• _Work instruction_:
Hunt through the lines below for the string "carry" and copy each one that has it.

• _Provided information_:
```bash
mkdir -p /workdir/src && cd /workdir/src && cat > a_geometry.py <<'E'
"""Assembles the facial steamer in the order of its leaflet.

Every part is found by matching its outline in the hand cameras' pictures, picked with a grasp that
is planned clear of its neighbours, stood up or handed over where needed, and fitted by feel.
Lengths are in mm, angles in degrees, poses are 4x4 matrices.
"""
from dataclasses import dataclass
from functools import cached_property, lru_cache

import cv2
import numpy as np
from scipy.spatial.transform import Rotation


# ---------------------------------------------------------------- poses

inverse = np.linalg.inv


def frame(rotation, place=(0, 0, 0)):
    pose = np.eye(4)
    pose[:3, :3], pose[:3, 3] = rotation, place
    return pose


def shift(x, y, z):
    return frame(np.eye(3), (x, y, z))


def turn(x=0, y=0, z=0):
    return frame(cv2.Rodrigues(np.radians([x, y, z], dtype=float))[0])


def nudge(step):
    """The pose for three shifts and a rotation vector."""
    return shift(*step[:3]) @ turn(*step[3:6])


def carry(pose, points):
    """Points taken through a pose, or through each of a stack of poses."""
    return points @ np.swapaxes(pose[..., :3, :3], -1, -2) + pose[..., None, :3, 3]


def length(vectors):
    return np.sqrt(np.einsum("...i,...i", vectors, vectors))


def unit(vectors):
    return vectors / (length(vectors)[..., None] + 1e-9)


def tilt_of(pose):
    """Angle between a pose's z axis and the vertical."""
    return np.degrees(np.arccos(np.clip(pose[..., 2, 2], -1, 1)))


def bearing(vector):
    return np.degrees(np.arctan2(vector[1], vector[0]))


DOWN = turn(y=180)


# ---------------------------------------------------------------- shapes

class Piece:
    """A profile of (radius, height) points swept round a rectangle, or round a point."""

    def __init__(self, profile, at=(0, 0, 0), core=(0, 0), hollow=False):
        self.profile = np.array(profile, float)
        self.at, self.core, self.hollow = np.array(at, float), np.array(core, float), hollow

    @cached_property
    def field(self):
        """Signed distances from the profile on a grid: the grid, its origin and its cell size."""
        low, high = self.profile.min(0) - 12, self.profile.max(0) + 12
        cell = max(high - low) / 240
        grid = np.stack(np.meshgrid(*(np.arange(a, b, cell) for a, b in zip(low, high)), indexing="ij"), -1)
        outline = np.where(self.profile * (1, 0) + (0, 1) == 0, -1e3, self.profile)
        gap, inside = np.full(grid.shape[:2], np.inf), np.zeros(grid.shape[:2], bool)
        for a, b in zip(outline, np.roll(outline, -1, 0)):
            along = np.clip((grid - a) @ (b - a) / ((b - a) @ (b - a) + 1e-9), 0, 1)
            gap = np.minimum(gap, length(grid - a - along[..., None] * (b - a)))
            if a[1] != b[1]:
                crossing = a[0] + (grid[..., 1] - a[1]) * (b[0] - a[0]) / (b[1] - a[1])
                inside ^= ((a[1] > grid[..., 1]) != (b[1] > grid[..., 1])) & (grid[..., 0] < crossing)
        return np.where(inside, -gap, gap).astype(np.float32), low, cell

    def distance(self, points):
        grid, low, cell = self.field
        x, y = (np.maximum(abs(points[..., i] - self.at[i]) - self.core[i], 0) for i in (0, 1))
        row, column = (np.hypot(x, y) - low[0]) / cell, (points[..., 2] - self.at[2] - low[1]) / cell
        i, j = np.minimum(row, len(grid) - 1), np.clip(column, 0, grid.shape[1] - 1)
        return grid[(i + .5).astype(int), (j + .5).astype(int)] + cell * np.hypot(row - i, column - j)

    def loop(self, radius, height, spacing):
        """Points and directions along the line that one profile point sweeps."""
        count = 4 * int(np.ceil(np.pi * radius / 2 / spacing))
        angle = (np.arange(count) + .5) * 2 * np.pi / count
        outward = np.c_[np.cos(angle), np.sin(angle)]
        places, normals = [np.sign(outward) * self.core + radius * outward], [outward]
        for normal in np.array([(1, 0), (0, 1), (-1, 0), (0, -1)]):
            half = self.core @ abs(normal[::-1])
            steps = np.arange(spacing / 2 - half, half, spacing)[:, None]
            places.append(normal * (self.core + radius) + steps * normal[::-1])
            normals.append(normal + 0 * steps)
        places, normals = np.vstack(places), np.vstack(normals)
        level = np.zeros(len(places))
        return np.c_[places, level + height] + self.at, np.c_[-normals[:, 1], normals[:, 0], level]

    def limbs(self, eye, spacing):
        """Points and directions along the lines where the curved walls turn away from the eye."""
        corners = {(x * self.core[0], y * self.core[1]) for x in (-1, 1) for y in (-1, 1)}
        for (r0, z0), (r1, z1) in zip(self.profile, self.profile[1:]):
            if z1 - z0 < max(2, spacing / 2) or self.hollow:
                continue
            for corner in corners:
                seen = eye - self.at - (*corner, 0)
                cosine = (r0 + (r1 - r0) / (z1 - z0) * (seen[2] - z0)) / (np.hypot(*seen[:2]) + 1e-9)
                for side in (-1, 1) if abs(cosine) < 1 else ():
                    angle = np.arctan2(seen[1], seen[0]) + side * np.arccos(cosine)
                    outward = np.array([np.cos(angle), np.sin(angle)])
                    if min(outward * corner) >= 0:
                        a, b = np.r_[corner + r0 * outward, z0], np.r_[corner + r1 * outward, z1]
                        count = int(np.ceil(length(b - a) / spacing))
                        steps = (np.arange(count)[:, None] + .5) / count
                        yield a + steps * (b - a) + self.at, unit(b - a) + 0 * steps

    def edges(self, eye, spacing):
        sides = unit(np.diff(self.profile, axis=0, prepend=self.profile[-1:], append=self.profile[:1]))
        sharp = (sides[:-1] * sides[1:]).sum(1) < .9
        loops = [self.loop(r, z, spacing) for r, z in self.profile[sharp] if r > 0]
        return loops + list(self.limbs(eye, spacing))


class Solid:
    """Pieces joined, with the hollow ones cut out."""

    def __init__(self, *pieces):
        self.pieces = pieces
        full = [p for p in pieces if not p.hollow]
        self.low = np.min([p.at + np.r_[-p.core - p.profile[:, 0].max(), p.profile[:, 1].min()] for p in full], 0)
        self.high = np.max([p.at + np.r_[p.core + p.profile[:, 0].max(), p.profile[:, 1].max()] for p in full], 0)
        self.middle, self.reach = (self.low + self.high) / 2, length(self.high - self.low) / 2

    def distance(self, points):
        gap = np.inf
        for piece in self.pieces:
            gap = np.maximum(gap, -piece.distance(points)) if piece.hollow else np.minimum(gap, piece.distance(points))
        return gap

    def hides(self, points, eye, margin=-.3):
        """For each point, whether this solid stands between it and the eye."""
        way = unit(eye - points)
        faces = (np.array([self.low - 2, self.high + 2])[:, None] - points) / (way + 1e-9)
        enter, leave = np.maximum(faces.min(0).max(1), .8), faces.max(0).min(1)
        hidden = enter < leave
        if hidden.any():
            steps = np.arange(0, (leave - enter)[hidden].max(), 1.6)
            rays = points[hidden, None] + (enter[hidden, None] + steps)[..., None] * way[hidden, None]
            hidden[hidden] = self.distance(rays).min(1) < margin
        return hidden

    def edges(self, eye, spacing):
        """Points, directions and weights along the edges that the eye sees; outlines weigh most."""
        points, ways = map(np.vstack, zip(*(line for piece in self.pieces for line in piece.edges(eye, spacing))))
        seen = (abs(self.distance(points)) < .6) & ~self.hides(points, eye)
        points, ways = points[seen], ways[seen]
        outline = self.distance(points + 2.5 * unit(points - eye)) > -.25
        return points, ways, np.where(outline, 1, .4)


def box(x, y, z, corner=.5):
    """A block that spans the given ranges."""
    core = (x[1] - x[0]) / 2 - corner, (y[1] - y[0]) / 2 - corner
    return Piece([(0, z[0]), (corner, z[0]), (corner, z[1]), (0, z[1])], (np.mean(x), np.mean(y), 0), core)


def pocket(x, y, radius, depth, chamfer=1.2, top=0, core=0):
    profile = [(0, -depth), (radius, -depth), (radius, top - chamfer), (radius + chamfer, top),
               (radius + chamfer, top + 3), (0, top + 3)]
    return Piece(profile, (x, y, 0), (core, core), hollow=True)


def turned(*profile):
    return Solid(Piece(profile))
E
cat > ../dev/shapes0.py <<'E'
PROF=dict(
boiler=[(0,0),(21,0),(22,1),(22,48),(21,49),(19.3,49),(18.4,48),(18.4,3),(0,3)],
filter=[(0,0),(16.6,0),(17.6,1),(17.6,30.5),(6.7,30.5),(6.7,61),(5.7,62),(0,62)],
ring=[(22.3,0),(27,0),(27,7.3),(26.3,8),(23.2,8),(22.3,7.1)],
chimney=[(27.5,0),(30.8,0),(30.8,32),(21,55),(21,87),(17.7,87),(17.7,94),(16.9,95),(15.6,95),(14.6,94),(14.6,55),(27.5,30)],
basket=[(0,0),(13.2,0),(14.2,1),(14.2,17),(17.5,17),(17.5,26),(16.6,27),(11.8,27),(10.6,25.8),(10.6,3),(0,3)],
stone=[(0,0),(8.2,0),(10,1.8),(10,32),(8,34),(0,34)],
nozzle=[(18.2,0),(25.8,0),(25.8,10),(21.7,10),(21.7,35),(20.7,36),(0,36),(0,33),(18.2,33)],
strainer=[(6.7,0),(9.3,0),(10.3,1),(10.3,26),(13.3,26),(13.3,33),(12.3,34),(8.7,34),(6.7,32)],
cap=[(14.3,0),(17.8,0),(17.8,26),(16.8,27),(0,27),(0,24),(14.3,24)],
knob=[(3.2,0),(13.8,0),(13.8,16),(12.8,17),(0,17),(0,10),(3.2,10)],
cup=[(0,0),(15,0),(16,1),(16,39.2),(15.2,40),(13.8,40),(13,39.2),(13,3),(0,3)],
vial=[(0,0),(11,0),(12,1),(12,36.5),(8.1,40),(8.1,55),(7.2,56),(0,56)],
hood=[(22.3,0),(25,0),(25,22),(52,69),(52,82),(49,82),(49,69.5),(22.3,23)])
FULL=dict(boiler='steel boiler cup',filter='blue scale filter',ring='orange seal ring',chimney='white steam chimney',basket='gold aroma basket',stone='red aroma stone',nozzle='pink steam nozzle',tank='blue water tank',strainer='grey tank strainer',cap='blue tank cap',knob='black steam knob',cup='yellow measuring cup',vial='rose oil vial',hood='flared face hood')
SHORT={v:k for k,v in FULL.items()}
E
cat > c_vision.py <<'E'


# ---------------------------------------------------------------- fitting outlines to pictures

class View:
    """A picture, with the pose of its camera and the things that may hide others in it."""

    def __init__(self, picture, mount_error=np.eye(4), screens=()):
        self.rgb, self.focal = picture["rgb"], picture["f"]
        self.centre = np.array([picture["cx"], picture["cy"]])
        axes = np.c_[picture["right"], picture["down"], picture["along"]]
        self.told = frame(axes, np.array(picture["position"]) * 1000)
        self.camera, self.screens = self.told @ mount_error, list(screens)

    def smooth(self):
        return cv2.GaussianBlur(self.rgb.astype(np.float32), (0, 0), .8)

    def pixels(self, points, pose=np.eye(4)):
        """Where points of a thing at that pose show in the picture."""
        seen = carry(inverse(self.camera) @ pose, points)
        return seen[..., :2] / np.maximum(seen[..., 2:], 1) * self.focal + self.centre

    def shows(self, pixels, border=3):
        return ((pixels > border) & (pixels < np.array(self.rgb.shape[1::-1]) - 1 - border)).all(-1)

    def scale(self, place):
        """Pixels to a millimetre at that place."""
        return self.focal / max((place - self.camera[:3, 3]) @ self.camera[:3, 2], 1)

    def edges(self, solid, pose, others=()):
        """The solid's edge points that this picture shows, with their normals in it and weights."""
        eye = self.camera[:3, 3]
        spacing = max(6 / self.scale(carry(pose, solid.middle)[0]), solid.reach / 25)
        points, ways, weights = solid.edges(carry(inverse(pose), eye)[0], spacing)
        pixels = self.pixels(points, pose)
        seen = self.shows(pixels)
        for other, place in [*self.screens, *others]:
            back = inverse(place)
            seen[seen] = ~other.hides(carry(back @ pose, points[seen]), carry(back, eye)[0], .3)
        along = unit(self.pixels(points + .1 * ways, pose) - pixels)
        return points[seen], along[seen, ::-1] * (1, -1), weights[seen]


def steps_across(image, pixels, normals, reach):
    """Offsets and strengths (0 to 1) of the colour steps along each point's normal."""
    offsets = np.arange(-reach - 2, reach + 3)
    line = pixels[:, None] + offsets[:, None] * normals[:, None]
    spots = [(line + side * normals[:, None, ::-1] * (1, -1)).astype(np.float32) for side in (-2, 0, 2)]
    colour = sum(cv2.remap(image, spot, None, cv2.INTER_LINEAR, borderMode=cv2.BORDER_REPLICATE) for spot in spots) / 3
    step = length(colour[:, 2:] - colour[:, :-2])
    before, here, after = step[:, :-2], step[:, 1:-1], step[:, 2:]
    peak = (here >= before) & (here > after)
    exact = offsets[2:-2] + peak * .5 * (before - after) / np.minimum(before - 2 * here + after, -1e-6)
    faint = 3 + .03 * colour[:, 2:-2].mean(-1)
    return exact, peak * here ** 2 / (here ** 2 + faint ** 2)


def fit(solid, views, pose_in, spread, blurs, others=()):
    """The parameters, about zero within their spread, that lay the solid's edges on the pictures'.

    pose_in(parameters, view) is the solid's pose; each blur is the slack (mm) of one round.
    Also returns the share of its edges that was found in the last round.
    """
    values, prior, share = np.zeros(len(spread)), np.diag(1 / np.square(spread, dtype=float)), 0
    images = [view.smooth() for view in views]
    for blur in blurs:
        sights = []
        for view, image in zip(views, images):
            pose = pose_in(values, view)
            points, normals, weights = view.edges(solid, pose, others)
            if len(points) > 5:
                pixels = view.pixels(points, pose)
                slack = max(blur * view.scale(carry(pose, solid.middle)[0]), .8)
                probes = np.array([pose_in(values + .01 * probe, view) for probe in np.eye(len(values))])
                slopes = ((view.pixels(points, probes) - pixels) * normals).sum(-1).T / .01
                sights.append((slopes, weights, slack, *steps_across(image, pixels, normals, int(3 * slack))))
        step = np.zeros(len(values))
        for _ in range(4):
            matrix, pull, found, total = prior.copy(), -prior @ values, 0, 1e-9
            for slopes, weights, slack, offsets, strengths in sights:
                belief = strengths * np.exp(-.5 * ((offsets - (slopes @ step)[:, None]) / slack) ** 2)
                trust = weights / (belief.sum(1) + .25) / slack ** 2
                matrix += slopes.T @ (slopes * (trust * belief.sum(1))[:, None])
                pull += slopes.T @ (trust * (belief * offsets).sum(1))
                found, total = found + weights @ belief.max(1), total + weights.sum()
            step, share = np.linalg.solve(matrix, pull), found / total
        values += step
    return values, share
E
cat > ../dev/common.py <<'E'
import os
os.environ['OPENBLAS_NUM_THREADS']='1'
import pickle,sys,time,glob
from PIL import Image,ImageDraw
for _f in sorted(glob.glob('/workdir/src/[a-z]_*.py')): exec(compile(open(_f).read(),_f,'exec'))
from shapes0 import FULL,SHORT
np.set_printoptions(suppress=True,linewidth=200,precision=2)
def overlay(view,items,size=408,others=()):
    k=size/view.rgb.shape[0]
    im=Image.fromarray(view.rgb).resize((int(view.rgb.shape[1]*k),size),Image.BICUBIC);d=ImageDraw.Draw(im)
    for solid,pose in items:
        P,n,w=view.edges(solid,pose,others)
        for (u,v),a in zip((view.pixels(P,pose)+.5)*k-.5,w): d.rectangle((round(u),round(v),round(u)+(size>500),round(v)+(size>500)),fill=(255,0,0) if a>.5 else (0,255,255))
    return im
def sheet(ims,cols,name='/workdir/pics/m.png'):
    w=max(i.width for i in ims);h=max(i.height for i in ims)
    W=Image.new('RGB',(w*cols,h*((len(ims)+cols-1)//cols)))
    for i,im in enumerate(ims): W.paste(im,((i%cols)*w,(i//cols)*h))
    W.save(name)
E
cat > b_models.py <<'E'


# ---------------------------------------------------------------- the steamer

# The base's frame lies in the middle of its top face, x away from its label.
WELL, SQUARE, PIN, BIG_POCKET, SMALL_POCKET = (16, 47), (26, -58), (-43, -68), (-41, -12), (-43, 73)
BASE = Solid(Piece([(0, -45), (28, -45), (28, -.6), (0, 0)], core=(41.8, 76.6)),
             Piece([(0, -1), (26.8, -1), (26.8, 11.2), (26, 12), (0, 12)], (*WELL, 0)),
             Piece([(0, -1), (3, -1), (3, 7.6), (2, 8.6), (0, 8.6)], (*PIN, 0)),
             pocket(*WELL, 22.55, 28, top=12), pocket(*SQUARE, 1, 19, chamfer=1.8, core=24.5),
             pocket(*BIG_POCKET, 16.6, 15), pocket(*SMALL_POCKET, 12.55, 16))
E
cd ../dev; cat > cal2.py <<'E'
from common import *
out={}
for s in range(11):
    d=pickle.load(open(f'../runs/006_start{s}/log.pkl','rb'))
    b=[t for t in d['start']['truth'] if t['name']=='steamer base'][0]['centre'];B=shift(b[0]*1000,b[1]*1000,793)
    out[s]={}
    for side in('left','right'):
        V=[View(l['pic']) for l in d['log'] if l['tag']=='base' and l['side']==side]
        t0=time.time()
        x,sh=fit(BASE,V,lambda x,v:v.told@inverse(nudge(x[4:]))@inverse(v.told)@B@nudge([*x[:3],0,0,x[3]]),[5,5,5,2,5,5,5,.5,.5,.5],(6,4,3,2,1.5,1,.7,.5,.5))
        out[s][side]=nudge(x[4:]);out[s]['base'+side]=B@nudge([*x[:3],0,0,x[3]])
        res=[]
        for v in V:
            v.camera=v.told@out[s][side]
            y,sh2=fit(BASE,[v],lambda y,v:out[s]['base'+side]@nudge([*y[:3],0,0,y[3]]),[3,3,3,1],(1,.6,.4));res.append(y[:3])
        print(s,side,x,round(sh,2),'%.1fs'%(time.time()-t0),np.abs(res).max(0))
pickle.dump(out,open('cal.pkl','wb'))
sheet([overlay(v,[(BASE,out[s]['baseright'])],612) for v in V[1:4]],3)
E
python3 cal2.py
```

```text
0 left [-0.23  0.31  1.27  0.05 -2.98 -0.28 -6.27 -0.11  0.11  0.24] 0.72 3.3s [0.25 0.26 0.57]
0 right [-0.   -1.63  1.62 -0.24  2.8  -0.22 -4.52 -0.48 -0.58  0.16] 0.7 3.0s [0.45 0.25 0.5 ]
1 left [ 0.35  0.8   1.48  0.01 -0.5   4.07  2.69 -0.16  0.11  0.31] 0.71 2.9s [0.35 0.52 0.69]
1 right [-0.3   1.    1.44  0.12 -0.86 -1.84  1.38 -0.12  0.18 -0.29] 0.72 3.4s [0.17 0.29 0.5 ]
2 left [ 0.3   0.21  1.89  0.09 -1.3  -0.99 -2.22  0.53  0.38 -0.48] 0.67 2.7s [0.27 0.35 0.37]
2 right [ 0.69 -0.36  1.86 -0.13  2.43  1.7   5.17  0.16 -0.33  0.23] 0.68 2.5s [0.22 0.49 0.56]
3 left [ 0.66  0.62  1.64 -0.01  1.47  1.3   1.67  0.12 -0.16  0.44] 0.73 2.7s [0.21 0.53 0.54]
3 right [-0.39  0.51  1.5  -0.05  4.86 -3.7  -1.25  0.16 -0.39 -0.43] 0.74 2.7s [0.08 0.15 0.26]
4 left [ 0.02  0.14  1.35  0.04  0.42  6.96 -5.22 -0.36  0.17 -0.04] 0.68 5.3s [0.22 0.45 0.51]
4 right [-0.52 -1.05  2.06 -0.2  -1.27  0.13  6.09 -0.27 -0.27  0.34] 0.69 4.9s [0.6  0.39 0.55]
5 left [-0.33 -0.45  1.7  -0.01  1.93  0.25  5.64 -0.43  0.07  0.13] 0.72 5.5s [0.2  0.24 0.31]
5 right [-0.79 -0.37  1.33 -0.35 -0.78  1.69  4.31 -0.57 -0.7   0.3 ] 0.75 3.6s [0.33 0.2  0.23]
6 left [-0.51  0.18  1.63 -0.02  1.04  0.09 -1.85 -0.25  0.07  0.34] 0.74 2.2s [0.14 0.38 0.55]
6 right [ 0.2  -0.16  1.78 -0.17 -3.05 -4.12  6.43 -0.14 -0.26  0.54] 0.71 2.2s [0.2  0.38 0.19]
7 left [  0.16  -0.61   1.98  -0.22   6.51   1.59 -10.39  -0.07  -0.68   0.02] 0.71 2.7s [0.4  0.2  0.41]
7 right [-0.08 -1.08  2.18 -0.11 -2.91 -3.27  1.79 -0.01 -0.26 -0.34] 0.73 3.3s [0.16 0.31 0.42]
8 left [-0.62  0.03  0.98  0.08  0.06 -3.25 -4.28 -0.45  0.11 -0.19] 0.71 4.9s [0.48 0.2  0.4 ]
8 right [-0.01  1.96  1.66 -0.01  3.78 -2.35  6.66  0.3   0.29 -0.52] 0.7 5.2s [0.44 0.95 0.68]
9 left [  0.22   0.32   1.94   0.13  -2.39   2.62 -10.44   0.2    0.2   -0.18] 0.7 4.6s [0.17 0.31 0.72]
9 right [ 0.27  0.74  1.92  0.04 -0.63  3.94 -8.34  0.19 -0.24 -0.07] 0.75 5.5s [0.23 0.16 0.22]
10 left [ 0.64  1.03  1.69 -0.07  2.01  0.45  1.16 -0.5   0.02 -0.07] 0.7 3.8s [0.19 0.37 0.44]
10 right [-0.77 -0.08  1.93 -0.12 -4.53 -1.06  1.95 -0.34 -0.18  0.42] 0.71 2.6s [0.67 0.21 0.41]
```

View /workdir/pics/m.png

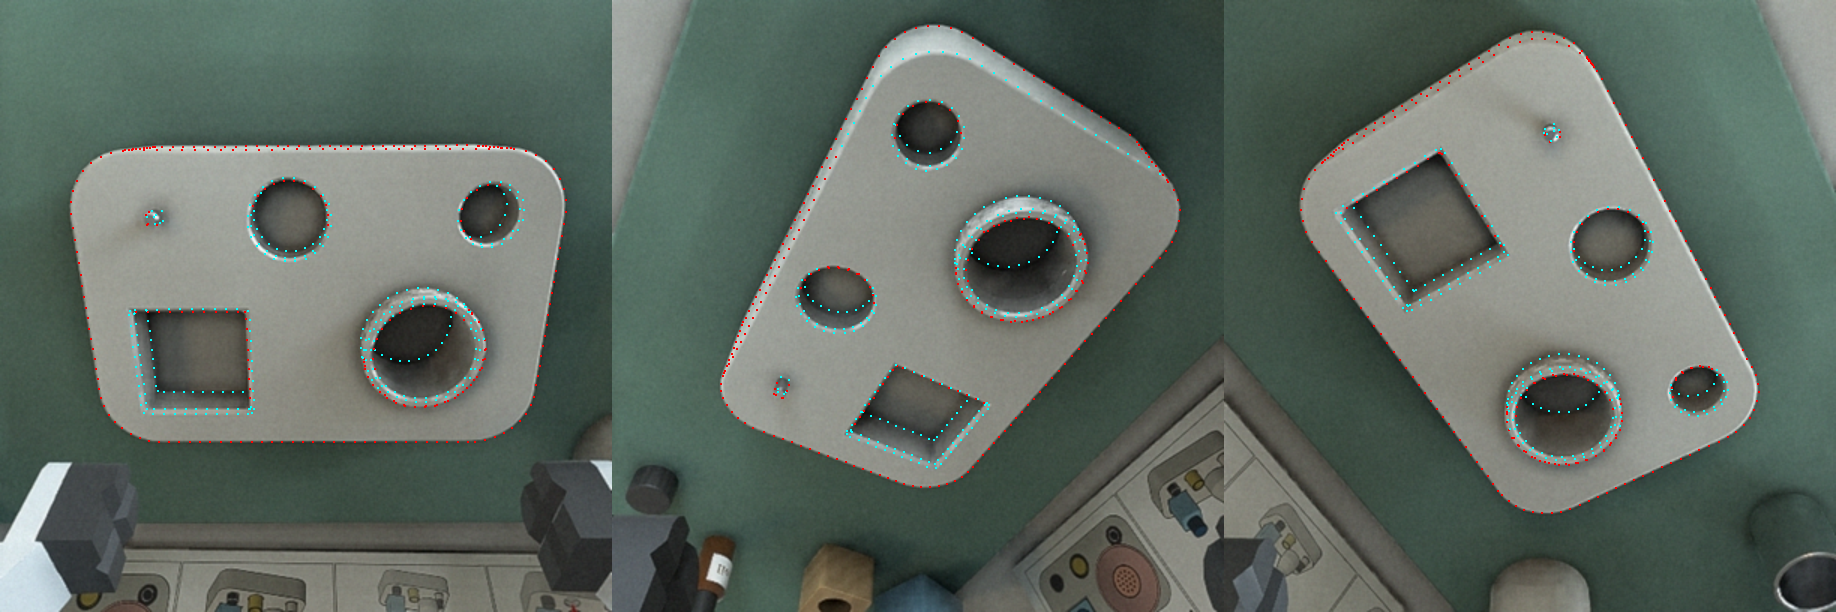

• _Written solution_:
def carry(pose, points):
        seen = carry(inverse(self.camera) @ pose, points)
        spacing = max(6 / self.scale(carry(pose, solid.middle)[0]), solid.reach / 25)
        points, ways, weights = solid.edges(carry(inverse(pose), eye)[0], spacing)
            seen[seen] = ~other.hides(carry(back @ pose, points[seen]), carry(back, eye)[0], .3)
                slack = max(blur * view.scale(carry(pose, solid.middle)[0]), .8)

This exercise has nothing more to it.